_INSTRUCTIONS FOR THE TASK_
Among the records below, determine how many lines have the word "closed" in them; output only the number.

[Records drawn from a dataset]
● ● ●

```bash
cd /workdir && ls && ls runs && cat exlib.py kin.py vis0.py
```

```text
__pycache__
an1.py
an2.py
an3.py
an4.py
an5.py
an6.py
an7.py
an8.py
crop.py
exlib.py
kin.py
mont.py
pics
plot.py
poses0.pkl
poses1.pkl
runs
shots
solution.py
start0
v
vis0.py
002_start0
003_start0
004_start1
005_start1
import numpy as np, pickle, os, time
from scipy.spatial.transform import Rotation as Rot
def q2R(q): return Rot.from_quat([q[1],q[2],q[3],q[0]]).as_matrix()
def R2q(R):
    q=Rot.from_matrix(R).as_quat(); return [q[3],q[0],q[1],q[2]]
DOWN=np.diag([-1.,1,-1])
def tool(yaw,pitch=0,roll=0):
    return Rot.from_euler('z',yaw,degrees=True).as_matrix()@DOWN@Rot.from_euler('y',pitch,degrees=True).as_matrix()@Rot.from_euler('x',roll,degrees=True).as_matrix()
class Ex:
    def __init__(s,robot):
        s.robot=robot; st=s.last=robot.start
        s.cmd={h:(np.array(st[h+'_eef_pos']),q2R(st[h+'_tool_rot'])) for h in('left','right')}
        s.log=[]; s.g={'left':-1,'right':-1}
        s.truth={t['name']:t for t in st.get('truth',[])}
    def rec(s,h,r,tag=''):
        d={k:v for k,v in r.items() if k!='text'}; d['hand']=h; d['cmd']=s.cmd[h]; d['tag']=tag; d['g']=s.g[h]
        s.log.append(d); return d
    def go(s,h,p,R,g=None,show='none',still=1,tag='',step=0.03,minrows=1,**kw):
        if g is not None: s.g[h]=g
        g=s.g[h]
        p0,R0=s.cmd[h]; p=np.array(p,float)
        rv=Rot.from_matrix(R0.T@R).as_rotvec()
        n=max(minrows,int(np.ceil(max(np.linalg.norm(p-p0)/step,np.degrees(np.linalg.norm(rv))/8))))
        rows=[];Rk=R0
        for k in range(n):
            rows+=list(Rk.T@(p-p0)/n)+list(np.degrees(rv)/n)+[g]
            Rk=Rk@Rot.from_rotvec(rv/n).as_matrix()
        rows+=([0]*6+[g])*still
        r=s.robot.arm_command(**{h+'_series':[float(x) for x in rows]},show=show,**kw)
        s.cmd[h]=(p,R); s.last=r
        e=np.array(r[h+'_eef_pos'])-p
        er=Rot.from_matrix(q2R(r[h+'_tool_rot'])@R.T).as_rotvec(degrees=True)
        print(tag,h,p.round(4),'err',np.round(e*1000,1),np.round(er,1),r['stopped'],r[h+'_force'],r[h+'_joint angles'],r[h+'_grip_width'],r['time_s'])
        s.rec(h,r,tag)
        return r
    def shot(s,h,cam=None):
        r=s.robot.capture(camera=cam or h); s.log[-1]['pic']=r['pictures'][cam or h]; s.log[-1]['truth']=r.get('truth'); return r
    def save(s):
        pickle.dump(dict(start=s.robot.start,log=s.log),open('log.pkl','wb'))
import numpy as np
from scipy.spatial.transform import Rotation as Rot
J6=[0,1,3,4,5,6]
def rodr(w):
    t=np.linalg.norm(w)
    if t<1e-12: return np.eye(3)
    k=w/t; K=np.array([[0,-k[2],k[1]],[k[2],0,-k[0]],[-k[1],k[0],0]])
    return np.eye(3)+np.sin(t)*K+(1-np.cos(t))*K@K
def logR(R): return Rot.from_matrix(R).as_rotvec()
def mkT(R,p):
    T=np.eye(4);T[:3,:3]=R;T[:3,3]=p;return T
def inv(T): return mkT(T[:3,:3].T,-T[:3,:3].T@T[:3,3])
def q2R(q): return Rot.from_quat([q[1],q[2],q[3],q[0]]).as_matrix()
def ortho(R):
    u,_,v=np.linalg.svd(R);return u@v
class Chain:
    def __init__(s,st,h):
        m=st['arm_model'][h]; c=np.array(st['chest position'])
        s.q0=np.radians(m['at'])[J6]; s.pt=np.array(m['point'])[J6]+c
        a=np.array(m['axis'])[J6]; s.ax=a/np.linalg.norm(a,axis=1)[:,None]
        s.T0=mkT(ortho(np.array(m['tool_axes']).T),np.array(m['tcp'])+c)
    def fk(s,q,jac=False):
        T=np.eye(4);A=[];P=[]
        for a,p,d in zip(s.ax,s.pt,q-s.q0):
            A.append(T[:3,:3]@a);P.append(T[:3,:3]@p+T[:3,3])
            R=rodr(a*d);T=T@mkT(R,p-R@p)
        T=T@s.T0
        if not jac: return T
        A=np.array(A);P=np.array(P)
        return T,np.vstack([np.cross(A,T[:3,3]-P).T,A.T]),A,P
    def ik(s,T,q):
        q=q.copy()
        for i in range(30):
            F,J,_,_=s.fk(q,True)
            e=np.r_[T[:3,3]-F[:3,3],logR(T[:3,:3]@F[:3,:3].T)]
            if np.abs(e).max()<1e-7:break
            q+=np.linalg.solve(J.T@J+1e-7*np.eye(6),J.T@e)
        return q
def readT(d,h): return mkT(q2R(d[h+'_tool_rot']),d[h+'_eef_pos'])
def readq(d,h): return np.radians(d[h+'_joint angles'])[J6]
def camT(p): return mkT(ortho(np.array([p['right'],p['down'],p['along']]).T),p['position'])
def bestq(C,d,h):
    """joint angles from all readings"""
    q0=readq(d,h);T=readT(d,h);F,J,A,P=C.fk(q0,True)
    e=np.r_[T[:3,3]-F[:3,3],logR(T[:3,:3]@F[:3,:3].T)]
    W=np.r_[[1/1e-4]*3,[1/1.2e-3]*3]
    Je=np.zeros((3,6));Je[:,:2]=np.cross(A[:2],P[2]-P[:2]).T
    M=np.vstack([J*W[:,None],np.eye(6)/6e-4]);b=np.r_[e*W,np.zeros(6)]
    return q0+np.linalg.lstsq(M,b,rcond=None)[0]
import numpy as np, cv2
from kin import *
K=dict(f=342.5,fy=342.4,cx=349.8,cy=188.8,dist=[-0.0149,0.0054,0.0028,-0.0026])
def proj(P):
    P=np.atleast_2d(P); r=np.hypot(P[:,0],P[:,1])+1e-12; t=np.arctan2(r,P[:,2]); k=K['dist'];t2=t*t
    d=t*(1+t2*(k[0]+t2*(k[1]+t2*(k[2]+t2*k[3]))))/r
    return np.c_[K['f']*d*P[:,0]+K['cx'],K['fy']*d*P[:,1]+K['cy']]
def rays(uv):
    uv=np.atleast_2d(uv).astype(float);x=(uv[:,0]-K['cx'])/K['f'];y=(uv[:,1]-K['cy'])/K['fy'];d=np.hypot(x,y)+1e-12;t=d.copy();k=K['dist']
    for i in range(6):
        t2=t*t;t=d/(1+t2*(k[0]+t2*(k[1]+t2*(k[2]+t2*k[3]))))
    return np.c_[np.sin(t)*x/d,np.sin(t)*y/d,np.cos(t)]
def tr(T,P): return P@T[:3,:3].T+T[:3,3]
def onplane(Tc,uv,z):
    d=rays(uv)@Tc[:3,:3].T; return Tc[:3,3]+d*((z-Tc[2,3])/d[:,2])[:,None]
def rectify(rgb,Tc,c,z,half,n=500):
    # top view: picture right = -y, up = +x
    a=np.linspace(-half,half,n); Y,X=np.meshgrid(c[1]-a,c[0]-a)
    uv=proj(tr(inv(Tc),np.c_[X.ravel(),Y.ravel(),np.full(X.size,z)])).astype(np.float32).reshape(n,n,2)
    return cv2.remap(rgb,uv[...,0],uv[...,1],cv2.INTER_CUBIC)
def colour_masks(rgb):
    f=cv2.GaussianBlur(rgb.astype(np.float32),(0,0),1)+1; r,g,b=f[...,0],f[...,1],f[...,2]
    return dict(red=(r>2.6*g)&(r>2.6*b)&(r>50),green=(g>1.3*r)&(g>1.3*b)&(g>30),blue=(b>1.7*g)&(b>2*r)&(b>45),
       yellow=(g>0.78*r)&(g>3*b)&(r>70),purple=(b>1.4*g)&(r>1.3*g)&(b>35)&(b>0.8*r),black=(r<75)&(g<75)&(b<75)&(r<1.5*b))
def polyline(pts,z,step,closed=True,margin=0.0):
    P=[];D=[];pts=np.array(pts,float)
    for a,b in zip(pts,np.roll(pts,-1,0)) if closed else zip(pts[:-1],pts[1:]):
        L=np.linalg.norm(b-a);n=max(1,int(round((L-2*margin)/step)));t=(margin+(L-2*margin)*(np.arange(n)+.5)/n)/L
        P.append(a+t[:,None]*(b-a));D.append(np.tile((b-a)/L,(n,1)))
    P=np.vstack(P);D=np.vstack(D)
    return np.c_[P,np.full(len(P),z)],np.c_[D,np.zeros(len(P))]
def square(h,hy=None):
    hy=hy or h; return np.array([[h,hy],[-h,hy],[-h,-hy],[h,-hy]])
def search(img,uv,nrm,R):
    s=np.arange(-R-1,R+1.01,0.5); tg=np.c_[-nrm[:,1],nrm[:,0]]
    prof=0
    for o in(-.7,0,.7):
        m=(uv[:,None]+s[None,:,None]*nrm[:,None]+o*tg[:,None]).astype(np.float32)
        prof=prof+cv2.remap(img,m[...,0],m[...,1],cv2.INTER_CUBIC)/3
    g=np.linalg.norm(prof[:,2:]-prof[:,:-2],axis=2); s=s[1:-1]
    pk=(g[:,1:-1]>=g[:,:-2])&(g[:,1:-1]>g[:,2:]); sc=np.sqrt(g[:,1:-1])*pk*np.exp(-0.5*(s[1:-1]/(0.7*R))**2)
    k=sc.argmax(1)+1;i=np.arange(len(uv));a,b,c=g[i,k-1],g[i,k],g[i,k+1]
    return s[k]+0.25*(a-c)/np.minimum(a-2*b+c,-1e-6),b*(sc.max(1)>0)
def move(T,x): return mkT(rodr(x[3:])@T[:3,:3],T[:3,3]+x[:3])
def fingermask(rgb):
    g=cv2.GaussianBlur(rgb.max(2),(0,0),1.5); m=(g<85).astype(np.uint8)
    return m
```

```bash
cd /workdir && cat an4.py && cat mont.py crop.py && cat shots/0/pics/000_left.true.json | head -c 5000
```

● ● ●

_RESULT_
2